Если бы ефрейтор Оленев не дезертировал, лейтенант вел бы себя иначе, беспечнее. Теперь же ему важно было знать: ушел ли тунгус в горный массив Бытранга, в забытрангову тундру, или же, маскируясь, бродит где-то неподалеку, выжидая удобного момента, чтобы вернуться. Если не ушел, то из любой ближайшей рощицы, с вершины любого холма Оркан мог наблюдать за всем, что происходит на заставе, и теперь уже прекрасно знал, что «Вайгач» вышел в море с гарнизоном заставы на борту. Вот только догадывался ли он, что командование оставило на заставе только одного бойца?

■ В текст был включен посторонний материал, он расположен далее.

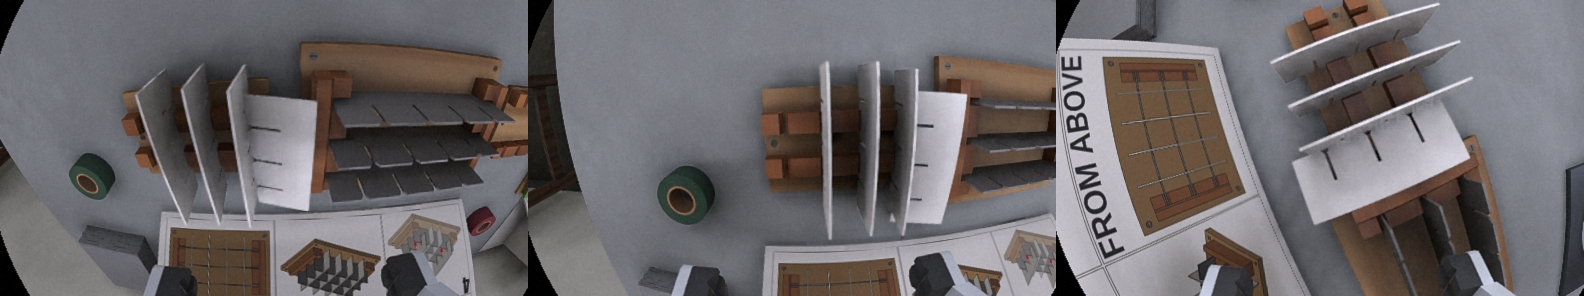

Если знает, наверняка попытается убить этого стража заставы, спокойно провести здесь время до следующей весны и, пополнив запасы патронов, уйти на все лето на поиски более надежного пристанища.
Впрочем, если бы здесь осталось трое или пятеро бойцов, такой меткий стрелок и такой охотник, как Оркан, мог бы спокойно выследить и отстрелять их всех. Тунгус сумел бы, в этом лейтенант не сомневался. Когда выпадет снег, рассуждал он, дезертира будут выдавать следы, выстрелы и пламя костра в полярной ночи. А пока что — только дым костра, да еще выстрелы, если только Оркану придет в голову охотиться где-нибудь неподалеку, например в прибрежных низовьях Тангарки.
Вернувшись на заставу, которую лейтенант решил называть так же, как называл её Загревский, «фортом», он закрыл калитку на запор, обошел все строения и, убедившись, что никто не посмел нарушить его одиночества, поднялся к себе, на второй этаж «резиденции». Здесь специально приготовленными брусьями он тоже закрыл входную дверь корпуса и дверь, ведущую на второй этаж, и еще раз осмотрел штабное помещение, комнаты командира заставы и политрука. На сей раз он осматривал их глазами офицера, оказавшегося в окружении врага и решившего держаться до последнего патрона. Лучшего места для занятия круговой обороны на заставе не существовало. Из окон-бойниц штаба и квартиры начальника заставы прекрасно простреливались подходы к воротам, а также все пространство от порта и поста наблюдения до предгорий Бытранга.